Though saying the child should be made a Crown ward, Walton-Allen recommended that unless an adoptive family was found immediately, “it would be ideal that D.M. continues to have access to her parents, in the context of a treatment foster home placement that would allow for hands-on training and support for (the mother) in her parenting role.”
Walton-Allen is identified in the ruling as a psychologist “qualified as an expert in parenting competency of adults who are developmentally delayed and also with respect to children who are developmentally delayed.”
“Her professional qualifications are impeccable,” Pazaratz wrote. “Her parenting capacity assessment is comprehensive and well-reasoned. Her testimony was impressive, and I found her to be a highly credible and helpful professional witness.”
Despite this, the judge did not initially agree with her assessment.
After considering all the evidence in the case, Pazaratz ordered the child be returned to the mother, who could enlist the father’s help, under the supervision of the society.
“Obviously there are always risks, but I do not accept that the risks are as serious as the society has alleged,” Pazaratz wrote. “Those risks are limited, manageable, and can be ameliorated through supervision — just as the society had been suggesting for almost two years, until it received Dr.

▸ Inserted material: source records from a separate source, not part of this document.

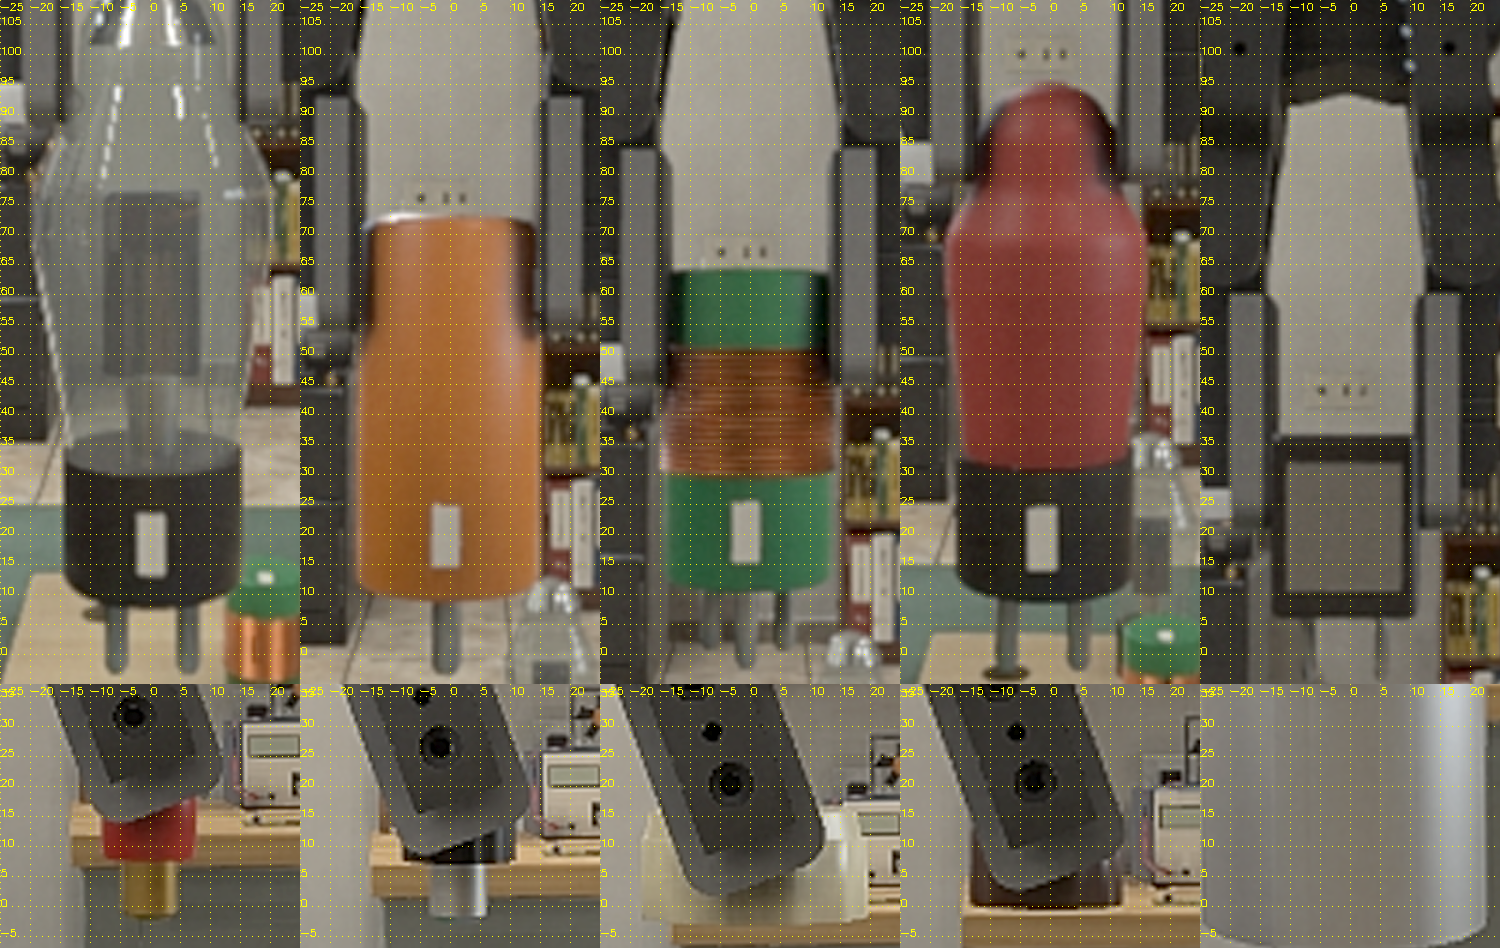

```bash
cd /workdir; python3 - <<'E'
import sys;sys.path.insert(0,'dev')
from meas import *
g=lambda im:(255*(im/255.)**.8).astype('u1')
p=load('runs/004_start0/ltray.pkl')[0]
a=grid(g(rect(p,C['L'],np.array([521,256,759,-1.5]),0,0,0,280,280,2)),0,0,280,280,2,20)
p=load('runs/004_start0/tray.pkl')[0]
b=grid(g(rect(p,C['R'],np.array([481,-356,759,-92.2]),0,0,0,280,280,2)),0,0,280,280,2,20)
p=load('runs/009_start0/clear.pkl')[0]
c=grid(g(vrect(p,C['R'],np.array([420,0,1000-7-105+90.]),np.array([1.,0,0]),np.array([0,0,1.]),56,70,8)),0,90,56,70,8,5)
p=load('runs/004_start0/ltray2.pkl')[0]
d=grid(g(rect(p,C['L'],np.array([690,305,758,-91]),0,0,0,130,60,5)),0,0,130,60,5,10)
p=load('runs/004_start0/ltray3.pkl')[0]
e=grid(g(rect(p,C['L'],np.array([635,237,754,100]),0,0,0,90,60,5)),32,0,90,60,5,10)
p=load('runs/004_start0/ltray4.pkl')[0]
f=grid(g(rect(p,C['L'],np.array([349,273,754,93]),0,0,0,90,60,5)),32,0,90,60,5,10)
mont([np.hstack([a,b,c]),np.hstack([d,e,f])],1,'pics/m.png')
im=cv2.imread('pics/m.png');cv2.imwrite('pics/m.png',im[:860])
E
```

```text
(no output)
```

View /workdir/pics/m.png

Walton-Allen’s parenting capacity assessment.”
The case came back before Pazaratz about 10 months later.
At that time, he found D.M. was still essentially living with a foster family while receiving visits from her biological parents. He also found that there continued to be serious housing problems with respect to the parents’ living accommodations.
Pazaratz ordered that D.M. be made a Crown ward.
He decided to rule later, following a trial, on whether the parents should have access to her. (The Star is unable to confirm the result of that proceeding.)